Wat goed dat er voetbal is. De bal is in het veld en op het tv-scherm makkelijk te volgen. Duikvluchten van keepers doen denken aan haviken die zich van grote hoogte elegant op een prooi storten. Voetbal is vermaak en emotie tegelijk, maar ook een bliksemafleider van het dagelijks geweld op onze planeet.
Natuurlijk richtten de schijnwerpers zich vorige week op premier Benjamin Netanyahoe die met een dikke rode streep op een denkbeeldige atoombom in de Algemene Vergadering van de VN aangaf hoe kort de afstand nog is naar een Iranees atoomwapen. Dat is precies de rode lijn die de Amerikaanse president Barack Obama nog niet wil trekken. Hij is nog kleurenblind als het om Iran gaat. Trouwens, de Iraanse president Ahmedinejad was minder agressief tijdens zijn rede voor de Algemene Vergadering dan vorige jaren het geval was. Hij dreigde ditmaal niet Israël van de kaart te vegen en hield het op verachtelijke zionisten. Lief hè?
Maar wie let er nu op dergelijke nuances als er gevoetbald wordt. Zeker als het om een succesvolle voetbalclub uit Kyriat Shmona gaat. Nooit van gehoord? Een paar jaar geleden werd een Arabische voetbalclub uit Sachnin (met enkele Joodse spelers) kampioen van Israël. Voor dat fenomeen was wereldwijde belangstelling. Minder aandacht kreeg tot voor kort het feit dat de voetbalclub uit Kyriat Shmona, een stadje van nauwelijks 25.000 inwoners, landskampioen werd. En dus speelt deze club in de Europese UEFA-competitie.
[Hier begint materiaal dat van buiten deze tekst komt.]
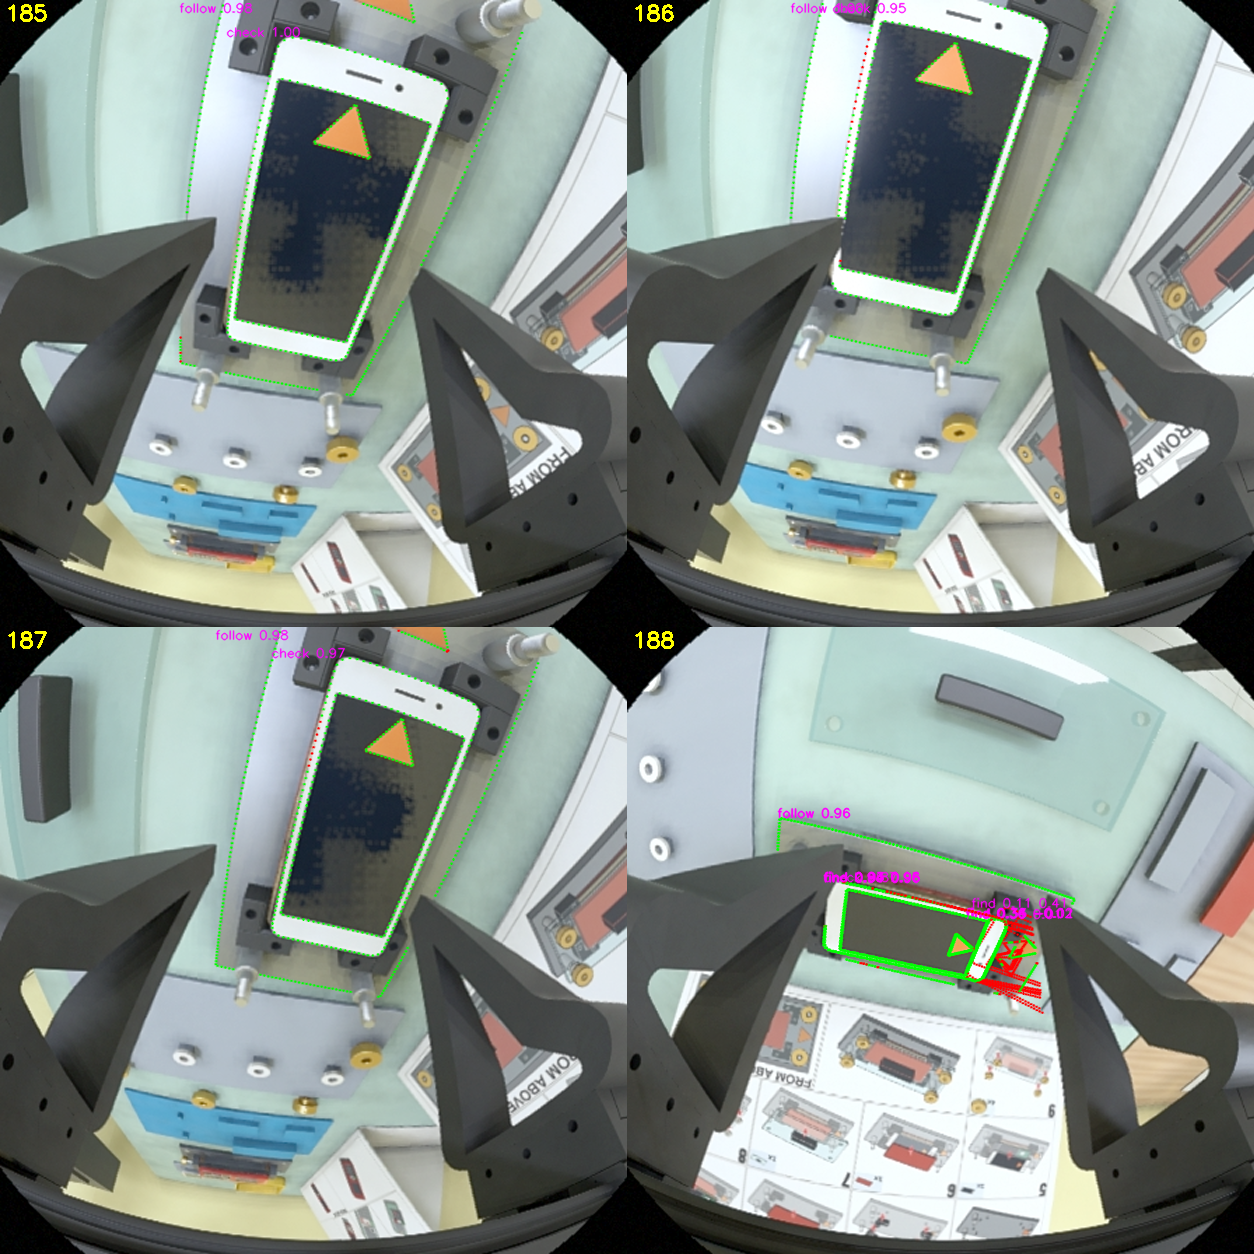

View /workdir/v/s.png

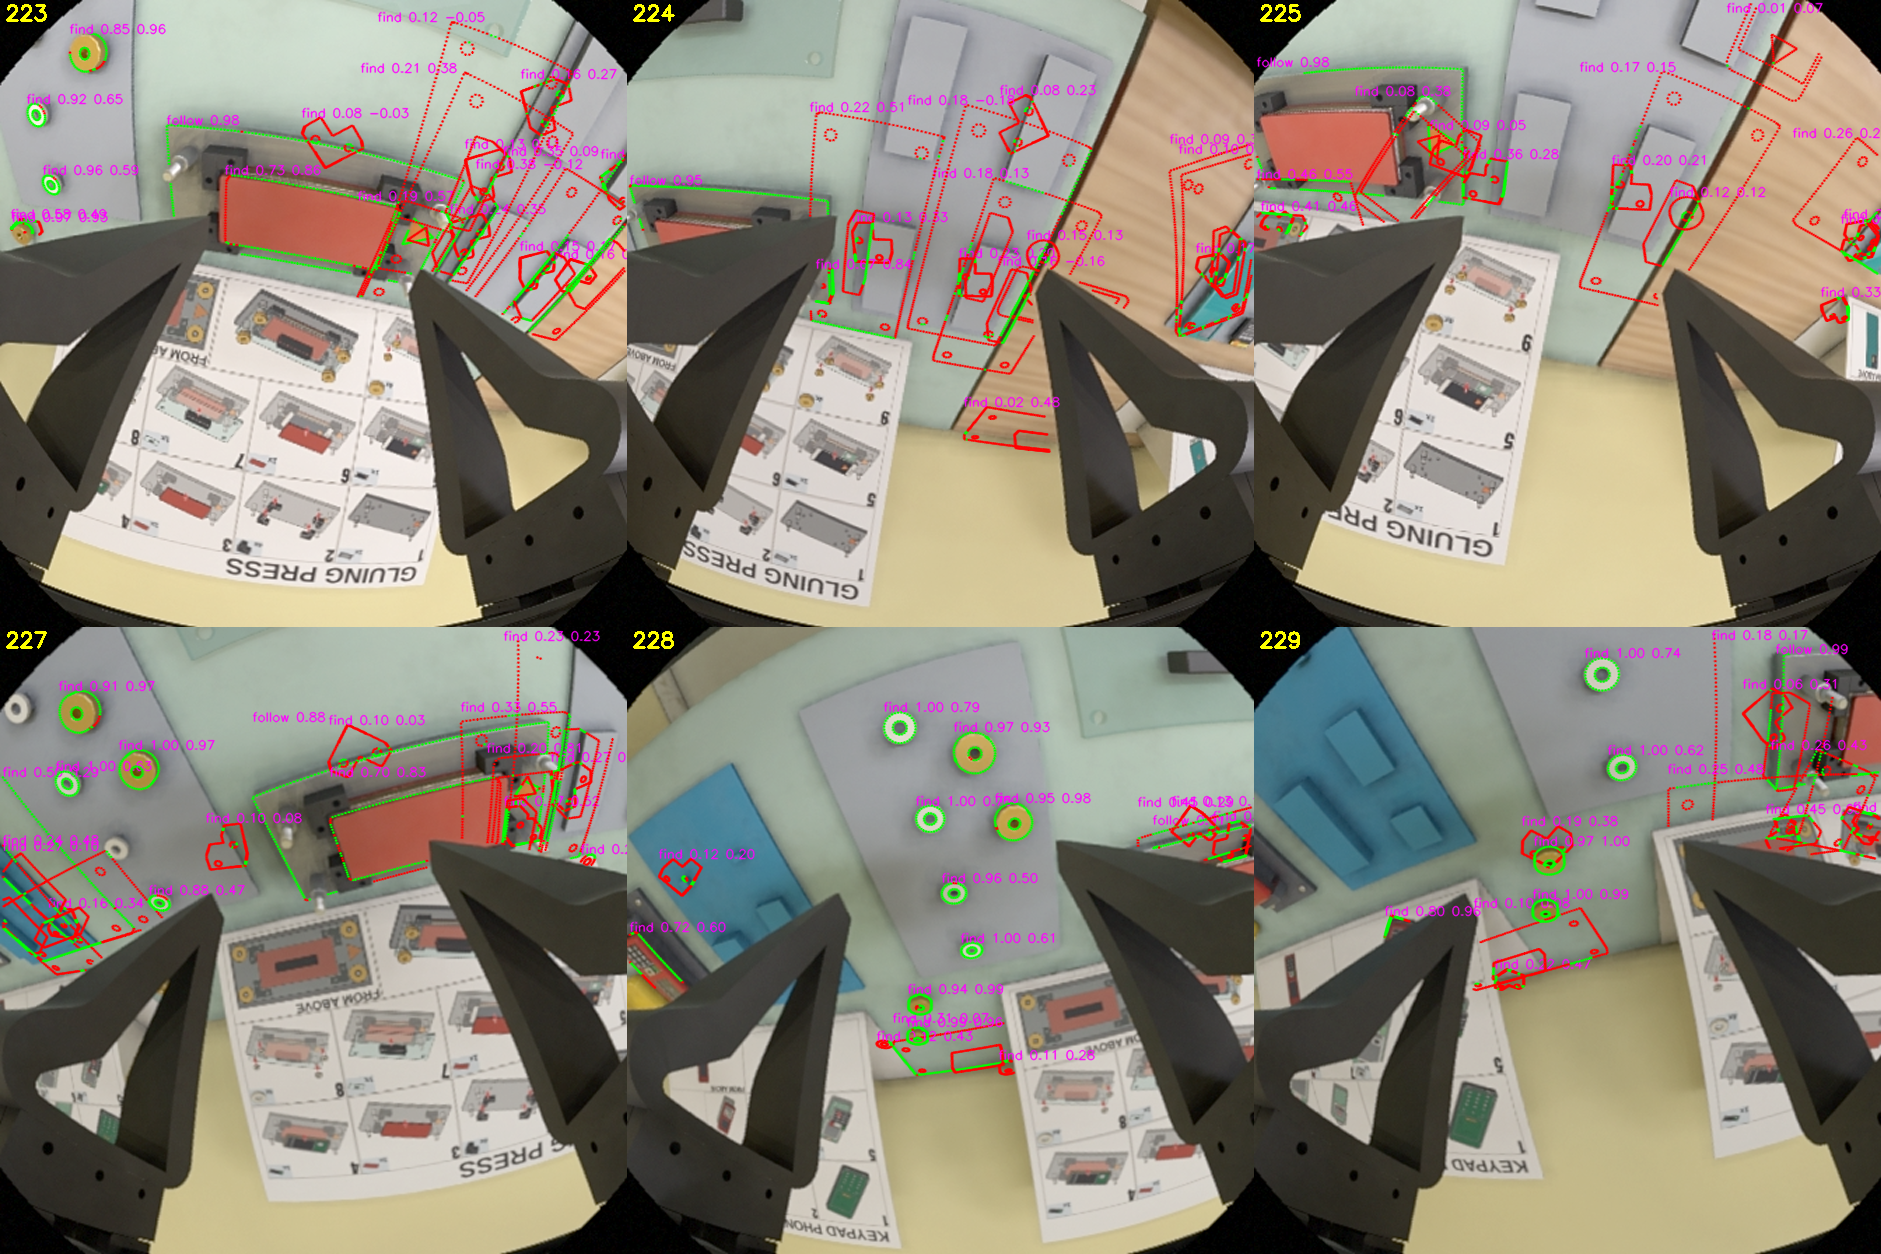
Tijdens hun eerste wedstrijd op Europese bodem zorgden de spelers uit Kyriat Shmona voor een sensatie. Wie had ooit in dat stadje kunnen dromen dat dit elftal in Madrid een gelijkspel zou weten af te dwingen van de gerenommeerde Spaanse club Atletico Madrid? Het werd 1-1. De Spanjaarden wisten niet hoe ze het hadden. Hadden ze de Joden in 1492 niet uit hun land verdreven of op de brandstapel vermoord? En nu kwamen ze triomfantelijk terug. Het balletje kan raar rollen.
Het verhaal van de opkomst van het elftal uit Kyriat Shmona doet denken aan de miljoenen investeringen van Russische superrijken in Engelse voetbalteams, in Manchester bijvoorbeeld. Kyriat Shmona heeft ook zo’n beschermengel. Hij heet Izzy Sheratzky, een Israëlische ondernemer die schatrijk werd door de uitvinding van GPS. U weet wel, het besturingssysteem van TomTom. Toen in 1991 de raketten uit het zuiden van Libanon op Kyriat Shmona vielen, opende Izzy zijn hart en portemonnee voor Kyriat Shmona. “Wat kan ik voor de stad doen” vroeg hij de burgemeester. Zo begon een liefdadigheidsactie met een gaarkeuken, een opleiding voor talen, een tehuis voor ouderen etc. Jaarlijks doneert Izzy tweehonderdduizend euro aan de stad waar de bewoners tot de armsten van Israël behoren met een gemiddeld inkomen van duizend euro per maand. De grootste ambitie van deze weldoener uit de bloeiende Israëlische hightech was en is, van de plaatselijke voetbalclub een kampioen maken. Behalve een scherpe technologische kijk bleek onze Izzy ook een goede socioloog/psycholoog te zijn. Hij wist dat hij een homogeen team moest smeden, uitsluitend samengesteld uit inwoners van Kyriat Shmona. In eerste instantie richtte hij zich op het laten trainen van een jeugdelftal waaruit inmiddels drie spelers voor het Israëlische elftal zijn uitgekozen. Met de jeugd aan de bal en plaatselijk enthousiasme heeft het elftal uit Kyriat Shmona zich in enkele jaren opgewerkt uit de vierde klasse naar de hoofdklasse, met dit jaar een landskampioenschap als hoofdprijs. De stad en de club zijn één. Dat is het succes. Dat is het wonder van het voetbal. Er is geen enkele garantie dat de spelers uit Kyriat Shmona de top van het Europese voetbal zullen halen. In Madrid hebben ze wel een visitekaartje afgegeven.